Destinations where it shines: the summer waves of the Canary Islands, certain spots along the Portuguese Algarve, and the slow beach break of Conil de la Frontera on the Andalusian coast.
Shortboard: the performance board par excellence
The shortboard is the board you see in every professional contest and the one most surfers dream of riding before they've actually got the level to do it justice. Between 5'8'' and 6'4'', low volume, pronounced rocker, three or five fins: it's built for high-performance surfing on quality waves.
The most common mistake: making the jump too soon. A shortboard with insufficient volume for your level will slow your progression rather than accelerate it. If you're struggling to catch waves, if paddling leaves you gassed, if sets are rolling through while you're still trying to get into position — the volume is probably too low for where you are right now.
Who it's right for: advanced surfers with solid, established technique — surfers who can generate their own speed on a wave, execute clean bottom turns, and read the wave well ahead of time. Realistically, the minimum level to actually get something out of a shortboard is someone who's been surfing regularly for at least two or three years on quality waves.
How it performs in the water: exceptional on powerful, hollow waves with a clean face. It loses a lot in small, slow surf, where the low volume makes planing a struggle.

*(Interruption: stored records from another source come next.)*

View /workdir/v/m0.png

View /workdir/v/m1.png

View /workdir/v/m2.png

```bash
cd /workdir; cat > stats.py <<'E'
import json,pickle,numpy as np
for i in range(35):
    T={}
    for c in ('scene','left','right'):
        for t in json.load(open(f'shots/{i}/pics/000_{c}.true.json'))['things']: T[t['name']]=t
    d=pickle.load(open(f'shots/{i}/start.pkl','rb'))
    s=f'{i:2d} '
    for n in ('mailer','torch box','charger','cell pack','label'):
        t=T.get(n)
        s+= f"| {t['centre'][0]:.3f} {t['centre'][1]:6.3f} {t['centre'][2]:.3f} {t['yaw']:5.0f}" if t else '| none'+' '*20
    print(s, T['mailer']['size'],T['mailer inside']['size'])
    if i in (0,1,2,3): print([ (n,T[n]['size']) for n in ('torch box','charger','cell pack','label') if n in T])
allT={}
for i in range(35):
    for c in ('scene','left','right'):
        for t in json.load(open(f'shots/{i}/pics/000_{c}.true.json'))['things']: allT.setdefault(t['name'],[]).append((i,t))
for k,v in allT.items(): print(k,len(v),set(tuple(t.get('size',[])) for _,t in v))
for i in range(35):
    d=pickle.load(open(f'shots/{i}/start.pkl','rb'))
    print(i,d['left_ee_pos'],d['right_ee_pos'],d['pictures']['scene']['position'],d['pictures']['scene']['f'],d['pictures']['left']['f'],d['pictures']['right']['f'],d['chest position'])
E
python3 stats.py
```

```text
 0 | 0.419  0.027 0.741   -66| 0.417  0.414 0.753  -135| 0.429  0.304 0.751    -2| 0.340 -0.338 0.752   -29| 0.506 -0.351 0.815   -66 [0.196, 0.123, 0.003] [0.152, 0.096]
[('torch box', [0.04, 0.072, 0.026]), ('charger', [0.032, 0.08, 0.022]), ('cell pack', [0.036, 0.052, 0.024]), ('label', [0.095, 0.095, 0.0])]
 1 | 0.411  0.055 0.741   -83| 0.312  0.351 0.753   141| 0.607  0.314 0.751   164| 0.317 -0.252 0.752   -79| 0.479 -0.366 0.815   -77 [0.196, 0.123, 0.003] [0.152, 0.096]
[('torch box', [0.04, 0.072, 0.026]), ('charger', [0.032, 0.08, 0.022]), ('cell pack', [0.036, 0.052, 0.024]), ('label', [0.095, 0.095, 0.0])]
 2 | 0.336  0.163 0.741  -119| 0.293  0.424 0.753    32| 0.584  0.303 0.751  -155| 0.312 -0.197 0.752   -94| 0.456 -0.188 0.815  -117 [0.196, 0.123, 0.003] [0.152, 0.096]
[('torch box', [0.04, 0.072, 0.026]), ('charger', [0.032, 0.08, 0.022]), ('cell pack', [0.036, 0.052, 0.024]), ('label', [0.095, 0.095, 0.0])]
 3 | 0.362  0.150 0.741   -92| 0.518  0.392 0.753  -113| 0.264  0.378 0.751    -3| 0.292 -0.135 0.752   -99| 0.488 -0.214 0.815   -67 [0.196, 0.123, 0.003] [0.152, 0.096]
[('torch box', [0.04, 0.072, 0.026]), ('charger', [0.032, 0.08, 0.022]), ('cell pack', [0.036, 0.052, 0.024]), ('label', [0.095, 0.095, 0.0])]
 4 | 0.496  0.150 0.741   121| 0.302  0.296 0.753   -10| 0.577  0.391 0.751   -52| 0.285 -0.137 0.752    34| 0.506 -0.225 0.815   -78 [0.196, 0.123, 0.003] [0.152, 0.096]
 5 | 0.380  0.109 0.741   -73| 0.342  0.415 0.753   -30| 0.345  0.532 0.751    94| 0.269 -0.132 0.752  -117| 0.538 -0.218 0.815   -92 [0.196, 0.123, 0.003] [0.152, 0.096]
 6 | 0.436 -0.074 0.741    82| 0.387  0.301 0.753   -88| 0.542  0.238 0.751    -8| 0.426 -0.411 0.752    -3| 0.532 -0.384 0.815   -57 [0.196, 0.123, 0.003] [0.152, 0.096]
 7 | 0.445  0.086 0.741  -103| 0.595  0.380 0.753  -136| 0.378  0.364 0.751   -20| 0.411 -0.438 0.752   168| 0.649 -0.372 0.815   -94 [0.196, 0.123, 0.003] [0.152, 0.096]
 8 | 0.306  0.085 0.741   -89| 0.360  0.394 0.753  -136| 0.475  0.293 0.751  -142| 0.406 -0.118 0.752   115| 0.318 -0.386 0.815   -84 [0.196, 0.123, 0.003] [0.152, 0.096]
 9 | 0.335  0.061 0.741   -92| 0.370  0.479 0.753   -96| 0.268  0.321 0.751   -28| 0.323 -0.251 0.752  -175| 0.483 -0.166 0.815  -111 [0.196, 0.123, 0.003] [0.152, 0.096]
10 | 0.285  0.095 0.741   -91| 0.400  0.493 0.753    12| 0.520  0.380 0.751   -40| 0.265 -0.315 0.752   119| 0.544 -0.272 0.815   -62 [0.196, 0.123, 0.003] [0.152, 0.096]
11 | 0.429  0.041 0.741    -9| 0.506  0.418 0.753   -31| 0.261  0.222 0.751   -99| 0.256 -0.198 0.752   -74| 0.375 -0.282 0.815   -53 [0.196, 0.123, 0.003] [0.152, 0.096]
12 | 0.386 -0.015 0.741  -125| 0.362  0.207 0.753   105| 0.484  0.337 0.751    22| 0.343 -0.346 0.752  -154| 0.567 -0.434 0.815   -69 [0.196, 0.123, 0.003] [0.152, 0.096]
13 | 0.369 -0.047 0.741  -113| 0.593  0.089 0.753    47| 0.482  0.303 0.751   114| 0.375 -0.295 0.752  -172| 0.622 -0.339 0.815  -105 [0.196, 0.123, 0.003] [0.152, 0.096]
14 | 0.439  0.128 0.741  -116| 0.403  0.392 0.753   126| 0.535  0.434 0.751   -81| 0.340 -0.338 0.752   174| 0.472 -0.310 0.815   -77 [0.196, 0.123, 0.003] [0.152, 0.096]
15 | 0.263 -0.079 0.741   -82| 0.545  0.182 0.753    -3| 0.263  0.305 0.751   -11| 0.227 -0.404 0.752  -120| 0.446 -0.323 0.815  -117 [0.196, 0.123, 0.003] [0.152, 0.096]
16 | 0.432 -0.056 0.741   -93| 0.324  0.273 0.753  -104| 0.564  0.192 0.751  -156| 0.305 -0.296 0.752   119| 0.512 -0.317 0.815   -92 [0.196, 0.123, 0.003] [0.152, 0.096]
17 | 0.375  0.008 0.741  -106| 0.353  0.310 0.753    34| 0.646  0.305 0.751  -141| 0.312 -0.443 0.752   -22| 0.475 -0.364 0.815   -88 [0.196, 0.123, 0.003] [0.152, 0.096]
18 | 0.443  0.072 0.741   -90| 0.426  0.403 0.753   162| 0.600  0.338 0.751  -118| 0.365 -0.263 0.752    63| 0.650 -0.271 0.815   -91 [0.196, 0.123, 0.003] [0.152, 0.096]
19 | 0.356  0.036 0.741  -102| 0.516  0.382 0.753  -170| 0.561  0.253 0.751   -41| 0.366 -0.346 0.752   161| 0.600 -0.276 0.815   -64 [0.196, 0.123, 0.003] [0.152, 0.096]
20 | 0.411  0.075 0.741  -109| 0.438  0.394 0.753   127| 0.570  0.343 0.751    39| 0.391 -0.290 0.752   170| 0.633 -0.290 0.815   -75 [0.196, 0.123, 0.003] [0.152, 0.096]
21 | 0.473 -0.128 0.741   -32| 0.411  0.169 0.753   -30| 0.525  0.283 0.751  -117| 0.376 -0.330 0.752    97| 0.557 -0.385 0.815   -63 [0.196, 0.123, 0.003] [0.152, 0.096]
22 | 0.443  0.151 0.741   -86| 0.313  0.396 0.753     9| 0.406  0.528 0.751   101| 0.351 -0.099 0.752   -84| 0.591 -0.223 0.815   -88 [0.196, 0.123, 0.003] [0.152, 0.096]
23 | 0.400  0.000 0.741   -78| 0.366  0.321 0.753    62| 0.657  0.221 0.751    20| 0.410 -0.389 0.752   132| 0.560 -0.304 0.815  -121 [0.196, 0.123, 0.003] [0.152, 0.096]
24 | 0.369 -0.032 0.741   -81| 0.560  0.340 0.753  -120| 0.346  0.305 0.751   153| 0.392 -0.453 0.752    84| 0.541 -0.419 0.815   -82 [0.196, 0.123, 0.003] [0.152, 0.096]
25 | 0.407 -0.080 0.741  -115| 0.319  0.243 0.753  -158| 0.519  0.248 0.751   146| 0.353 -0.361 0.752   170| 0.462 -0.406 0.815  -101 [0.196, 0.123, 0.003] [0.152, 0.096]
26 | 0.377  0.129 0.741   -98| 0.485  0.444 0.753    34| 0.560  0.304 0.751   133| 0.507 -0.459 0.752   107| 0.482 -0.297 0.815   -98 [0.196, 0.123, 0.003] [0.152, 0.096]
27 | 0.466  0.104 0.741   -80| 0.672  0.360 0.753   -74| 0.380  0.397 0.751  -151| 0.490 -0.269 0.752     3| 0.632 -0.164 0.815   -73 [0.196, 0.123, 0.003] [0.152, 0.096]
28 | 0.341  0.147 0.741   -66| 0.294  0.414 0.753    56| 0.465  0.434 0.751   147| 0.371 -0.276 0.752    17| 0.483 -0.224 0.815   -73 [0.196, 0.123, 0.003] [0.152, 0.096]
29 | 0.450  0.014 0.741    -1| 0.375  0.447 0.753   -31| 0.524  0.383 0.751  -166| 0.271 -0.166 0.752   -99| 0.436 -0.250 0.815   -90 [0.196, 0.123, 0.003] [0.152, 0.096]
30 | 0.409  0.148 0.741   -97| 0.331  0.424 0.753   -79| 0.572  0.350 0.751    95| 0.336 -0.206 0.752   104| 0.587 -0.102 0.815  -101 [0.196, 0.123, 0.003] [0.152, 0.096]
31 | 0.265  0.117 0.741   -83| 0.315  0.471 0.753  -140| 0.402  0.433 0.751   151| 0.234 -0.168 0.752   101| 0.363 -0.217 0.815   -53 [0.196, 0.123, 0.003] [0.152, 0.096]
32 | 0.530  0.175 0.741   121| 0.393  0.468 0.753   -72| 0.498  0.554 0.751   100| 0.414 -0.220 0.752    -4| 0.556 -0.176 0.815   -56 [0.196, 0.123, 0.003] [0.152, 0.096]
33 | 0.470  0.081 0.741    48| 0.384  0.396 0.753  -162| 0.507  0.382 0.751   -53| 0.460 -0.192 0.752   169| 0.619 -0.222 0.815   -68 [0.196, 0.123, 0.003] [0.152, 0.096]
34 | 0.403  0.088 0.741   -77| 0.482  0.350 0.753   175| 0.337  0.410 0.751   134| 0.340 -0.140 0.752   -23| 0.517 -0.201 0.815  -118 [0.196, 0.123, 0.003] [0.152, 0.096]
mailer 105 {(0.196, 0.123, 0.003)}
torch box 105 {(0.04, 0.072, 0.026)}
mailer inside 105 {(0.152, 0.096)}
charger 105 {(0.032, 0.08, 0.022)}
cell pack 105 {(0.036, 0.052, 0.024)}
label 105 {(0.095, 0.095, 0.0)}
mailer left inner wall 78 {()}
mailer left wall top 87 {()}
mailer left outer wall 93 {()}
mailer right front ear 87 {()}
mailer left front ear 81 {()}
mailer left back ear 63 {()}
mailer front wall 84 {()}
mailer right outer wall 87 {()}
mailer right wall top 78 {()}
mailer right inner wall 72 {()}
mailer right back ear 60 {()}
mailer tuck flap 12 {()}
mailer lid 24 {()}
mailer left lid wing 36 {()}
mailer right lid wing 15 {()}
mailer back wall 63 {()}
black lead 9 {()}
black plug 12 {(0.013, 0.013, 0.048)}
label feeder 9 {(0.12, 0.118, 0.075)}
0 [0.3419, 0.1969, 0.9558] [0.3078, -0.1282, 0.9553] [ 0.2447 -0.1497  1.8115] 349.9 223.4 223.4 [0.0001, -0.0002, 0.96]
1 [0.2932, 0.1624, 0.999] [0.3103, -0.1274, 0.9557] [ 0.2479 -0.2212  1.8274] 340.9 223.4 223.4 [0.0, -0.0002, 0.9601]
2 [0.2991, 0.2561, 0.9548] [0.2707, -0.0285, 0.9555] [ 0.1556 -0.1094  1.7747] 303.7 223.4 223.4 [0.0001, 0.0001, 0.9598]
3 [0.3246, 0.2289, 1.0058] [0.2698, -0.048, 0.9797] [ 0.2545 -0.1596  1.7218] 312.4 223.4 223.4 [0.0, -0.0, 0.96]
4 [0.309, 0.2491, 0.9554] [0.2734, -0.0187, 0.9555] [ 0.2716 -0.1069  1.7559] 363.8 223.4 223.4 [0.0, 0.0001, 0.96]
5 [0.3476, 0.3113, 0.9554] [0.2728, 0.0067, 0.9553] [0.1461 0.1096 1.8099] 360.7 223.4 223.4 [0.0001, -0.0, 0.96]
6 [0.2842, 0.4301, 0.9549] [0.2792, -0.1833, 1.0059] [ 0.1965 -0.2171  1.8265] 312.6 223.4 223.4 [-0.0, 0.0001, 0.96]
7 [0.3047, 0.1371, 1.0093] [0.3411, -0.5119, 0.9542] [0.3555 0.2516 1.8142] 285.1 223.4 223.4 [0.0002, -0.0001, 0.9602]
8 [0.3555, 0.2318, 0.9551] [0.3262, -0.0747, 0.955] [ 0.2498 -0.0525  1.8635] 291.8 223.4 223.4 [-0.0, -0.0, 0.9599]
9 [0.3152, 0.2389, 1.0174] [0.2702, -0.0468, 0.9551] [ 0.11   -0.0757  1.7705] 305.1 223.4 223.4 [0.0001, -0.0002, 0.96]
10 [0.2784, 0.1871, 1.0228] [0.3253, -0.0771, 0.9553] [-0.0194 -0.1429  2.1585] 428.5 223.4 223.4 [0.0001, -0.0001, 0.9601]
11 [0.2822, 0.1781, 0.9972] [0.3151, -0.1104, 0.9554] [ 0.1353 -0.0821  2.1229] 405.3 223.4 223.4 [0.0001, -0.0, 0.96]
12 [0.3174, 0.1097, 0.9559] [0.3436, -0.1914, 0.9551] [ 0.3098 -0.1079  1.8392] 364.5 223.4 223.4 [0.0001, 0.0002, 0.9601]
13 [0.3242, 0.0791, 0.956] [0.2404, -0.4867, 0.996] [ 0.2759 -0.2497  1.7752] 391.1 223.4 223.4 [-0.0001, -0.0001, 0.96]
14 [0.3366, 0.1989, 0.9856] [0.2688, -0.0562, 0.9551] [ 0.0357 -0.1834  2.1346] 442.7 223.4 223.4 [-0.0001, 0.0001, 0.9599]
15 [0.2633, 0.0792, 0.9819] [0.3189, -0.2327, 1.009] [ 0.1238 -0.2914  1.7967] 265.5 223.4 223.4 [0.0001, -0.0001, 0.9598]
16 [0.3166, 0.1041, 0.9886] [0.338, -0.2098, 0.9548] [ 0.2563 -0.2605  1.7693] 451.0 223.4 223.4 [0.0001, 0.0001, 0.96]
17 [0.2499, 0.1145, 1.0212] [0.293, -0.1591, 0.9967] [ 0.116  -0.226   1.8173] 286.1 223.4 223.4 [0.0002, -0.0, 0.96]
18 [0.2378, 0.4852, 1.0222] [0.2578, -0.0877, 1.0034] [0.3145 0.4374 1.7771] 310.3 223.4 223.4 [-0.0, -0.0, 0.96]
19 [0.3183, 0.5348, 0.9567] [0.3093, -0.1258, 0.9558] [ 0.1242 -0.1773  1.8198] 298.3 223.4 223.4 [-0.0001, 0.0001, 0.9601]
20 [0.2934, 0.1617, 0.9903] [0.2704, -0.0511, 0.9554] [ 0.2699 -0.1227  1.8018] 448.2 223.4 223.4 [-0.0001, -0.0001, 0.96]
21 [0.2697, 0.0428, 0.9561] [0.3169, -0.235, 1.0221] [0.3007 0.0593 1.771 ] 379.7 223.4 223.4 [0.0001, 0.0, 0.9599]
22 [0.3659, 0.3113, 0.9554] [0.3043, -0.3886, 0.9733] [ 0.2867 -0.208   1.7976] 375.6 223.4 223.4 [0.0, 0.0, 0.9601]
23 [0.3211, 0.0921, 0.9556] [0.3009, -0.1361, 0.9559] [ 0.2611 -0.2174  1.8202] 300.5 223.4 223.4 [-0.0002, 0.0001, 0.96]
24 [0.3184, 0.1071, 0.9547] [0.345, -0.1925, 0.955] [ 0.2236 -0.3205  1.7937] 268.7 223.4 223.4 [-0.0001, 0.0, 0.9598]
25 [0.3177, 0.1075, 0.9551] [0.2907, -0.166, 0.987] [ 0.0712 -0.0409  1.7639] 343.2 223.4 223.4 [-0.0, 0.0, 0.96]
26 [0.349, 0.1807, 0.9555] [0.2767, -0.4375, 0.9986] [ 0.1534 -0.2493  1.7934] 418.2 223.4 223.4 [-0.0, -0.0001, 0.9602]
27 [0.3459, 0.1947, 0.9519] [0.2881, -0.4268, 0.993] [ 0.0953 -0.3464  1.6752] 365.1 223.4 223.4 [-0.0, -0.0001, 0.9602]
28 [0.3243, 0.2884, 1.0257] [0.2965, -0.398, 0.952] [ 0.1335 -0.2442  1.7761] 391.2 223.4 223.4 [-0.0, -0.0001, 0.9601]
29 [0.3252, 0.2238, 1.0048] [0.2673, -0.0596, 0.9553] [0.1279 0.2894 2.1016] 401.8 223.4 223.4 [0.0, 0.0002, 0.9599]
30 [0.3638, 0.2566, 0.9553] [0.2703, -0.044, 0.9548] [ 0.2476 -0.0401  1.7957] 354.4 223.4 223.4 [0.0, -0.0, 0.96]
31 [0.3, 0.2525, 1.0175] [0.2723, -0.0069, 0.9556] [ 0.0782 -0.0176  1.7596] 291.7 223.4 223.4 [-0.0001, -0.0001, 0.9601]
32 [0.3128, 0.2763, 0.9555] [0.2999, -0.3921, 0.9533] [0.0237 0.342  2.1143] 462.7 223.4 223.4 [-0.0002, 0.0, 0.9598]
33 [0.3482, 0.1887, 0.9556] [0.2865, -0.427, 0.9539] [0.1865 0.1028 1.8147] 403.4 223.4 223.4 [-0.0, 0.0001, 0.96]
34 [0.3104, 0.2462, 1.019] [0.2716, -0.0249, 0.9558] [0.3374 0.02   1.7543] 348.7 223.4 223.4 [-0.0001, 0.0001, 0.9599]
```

The destinations where it truly delivers are those with consistent swell: Morocco in autumn and winter, Portugal from September to November, Jeffrey's Bay in South Africa, the Mentawai Islands in Indonesia.
Choosing based on your destination and the spots
Board choice isn't just about your level — it's also about where you're going and what the waves will be like. A practical breakdown to help you navigate it.
Small, slow waves — summer or sheltered destinations (Canary Islands in summer, Conil de la Frontera, sheltered beaches in Portugal): fish or funboard for intermediates, longboard for those drawn to classic style, softboard for beginners. The shortboard will struggle in these conditions.
Medium, consistent waves — Atlantic autumn (Portugal, Morocco, Canary Islands in autumn): the most versatile range. A well-volumed shortboard for advanced surfers, a mini-malibu or mid-length for intermediates, a funboard for those still building their foundation.
Solid, powerful waves — winter (advanced Morocco, Jeffrey's Bay, Mentawai, Indonesia): shortboard if your level is there — nothing less. In surf this powerful and precise, boards with too much volume become hard to control and less safe when things go wrong.
Tropical destinations with warm-water waves (Sri Lanka, Nicaragua, Brazil, Bali): it depends on the spot. Ahangama and Mirissa in Sri Lanka offer accessible waves where a mid-length or funboard works well. The Mentawai and the reef breaks of Bali call for a performance shortboard.
The most common mistake in equipment progression
It's worth saying plainly: progression through boards isn't linear, and it shouldn't be forced.
The typical path runs from softboard to funboard or mini-malibu, then mid-length or fish, then shortboard. But how quickly you move through it depends entirely on the time you put in the water and the quality of your sessions — not how many years you've been surfing or how many boards you've bought.
Many surfers rush the process out of ego or peer pressure and end up on a shortboard with the wrong volume, where improvement stalls. Others stay on a comfortable board for too long and never push beyond their comfort zone.
The most honest gauge for knowing when it's time to move on is this: if you're getting 90 percent out of what your current board can offer, it's time to take the next step. If you're still well short of that ceiling, switching boards won't make you progress any faster.